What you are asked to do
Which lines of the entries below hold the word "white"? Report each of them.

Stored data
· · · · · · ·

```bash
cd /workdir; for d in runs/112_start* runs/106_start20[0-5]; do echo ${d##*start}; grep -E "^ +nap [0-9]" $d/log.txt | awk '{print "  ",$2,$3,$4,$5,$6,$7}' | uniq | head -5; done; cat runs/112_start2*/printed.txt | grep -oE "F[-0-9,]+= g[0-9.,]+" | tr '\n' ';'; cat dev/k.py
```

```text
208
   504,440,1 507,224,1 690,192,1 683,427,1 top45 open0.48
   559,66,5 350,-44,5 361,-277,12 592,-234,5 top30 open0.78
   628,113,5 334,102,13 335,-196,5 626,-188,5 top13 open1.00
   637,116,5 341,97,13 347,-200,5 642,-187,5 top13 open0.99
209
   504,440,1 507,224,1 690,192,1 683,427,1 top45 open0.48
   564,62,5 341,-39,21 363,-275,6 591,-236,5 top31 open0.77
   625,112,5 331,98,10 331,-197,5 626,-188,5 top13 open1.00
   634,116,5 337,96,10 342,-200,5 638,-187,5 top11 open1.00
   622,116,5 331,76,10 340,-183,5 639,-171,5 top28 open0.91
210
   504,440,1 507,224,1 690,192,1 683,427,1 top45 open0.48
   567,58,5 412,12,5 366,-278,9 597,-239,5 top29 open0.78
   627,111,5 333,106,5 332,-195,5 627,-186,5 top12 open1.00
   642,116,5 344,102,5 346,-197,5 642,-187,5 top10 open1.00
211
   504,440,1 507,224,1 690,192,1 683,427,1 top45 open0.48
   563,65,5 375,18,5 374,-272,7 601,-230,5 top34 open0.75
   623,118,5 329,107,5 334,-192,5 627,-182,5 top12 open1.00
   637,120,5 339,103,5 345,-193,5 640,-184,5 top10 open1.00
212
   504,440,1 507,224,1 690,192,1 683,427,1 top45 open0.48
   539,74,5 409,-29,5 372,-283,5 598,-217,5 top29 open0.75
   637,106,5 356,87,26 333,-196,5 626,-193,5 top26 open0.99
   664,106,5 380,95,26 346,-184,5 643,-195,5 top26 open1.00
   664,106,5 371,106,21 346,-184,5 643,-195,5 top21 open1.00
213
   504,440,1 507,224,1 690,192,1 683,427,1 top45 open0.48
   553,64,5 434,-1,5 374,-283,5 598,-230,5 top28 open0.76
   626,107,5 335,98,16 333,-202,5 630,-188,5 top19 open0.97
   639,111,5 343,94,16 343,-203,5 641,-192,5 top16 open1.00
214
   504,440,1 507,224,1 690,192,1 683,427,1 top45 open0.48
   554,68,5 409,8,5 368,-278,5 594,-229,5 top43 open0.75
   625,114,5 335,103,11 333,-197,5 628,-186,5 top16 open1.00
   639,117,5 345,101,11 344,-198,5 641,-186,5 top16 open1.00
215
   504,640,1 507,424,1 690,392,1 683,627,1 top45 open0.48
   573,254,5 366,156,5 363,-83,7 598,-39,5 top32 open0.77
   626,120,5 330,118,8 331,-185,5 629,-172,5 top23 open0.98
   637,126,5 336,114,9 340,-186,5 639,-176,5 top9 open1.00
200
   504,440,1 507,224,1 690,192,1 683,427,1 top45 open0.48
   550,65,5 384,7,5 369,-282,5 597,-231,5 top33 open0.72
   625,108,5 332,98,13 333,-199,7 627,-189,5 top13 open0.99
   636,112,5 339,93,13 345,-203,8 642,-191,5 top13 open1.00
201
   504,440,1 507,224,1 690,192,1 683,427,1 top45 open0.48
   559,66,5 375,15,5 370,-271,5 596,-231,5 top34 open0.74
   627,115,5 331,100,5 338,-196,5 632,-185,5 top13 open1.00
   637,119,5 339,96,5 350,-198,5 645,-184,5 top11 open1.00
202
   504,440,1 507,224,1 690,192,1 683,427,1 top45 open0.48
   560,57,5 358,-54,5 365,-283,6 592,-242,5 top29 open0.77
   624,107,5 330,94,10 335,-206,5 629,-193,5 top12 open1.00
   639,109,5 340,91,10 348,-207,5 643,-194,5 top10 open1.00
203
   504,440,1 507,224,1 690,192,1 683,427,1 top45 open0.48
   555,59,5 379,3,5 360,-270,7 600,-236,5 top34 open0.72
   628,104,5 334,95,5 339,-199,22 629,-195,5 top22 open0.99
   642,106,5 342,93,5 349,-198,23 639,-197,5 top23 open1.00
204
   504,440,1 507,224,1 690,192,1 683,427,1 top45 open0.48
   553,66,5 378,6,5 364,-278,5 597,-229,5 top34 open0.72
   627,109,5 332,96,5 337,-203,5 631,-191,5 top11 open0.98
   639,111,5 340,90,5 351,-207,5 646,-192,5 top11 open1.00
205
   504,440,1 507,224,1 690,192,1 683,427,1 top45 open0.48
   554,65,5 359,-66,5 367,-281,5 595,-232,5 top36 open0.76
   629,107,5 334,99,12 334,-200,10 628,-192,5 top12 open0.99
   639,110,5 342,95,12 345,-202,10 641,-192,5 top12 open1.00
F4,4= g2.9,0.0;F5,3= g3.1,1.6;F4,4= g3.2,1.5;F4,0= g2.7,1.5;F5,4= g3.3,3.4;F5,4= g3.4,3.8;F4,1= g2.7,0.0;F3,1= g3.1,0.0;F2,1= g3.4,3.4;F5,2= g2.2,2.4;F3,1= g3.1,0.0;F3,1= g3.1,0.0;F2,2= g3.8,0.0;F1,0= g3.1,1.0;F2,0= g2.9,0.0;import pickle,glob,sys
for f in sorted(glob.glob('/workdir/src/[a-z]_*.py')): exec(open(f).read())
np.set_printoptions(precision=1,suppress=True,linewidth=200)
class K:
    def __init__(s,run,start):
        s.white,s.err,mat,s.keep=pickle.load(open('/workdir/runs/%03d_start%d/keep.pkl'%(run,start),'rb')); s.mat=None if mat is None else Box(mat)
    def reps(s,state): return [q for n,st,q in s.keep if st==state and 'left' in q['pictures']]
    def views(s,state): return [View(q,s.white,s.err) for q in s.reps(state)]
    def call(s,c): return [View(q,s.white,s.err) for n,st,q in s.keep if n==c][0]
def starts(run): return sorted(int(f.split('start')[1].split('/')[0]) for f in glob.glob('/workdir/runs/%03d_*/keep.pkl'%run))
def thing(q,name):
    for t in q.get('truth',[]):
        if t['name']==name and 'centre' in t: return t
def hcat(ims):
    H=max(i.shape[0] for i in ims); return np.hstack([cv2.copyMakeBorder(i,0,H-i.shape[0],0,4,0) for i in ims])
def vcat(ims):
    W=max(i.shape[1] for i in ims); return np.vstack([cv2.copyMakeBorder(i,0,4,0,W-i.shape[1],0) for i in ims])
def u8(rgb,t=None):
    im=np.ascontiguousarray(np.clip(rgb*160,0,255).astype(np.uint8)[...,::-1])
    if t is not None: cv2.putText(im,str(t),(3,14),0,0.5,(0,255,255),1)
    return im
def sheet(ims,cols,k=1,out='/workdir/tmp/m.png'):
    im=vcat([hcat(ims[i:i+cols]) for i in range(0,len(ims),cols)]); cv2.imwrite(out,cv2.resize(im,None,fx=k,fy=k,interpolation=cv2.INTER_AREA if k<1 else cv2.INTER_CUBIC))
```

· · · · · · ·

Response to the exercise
        s.white,s.err,mat,s.keep=pickle.load(open('/workdir/runs/%03d_start%d/keep.pkl'%(run,start),'rb')); s.mat=None if mat is None else Box(mat)
    def views(s,state): return [View(q,s.white,s.err) for q in s.reps(state)]
    def call(s,c): return [View(q,s.white,s.err) for n,st,q in s.keep if n==c][0]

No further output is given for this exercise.